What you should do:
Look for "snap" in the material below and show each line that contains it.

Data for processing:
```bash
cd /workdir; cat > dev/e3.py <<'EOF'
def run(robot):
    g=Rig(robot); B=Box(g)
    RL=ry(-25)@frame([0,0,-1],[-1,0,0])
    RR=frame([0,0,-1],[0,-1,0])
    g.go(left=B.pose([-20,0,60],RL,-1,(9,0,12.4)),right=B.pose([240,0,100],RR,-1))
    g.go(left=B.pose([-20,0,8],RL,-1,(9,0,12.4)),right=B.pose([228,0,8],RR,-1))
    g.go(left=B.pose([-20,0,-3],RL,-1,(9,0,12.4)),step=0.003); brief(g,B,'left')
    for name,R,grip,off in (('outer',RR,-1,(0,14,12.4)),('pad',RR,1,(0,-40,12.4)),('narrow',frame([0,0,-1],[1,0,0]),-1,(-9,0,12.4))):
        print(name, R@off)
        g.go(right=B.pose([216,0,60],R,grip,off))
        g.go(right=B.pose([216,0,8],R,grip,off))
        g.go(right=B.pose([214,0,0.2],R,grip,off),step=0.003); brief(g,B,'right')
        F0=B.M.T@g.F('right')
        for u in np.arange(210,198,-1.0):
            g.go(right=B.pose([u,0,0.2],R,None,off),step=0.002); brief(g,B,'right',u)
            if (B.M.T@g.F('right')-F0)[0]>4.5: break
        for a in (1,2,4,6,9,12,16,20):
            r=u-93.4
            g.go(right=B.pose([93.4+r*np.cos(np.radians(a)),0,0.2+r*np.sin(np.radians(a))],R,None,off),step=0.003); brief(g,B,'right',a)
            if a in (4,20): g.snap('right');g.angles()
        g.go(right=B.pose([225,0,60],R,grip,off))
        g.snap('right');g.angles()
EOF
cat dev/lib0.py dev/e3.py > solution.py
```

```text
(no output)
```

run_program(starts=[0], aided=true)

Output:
            if a in (4,20): g.snap('right');g.angles()
        g.snap('right');g.angles()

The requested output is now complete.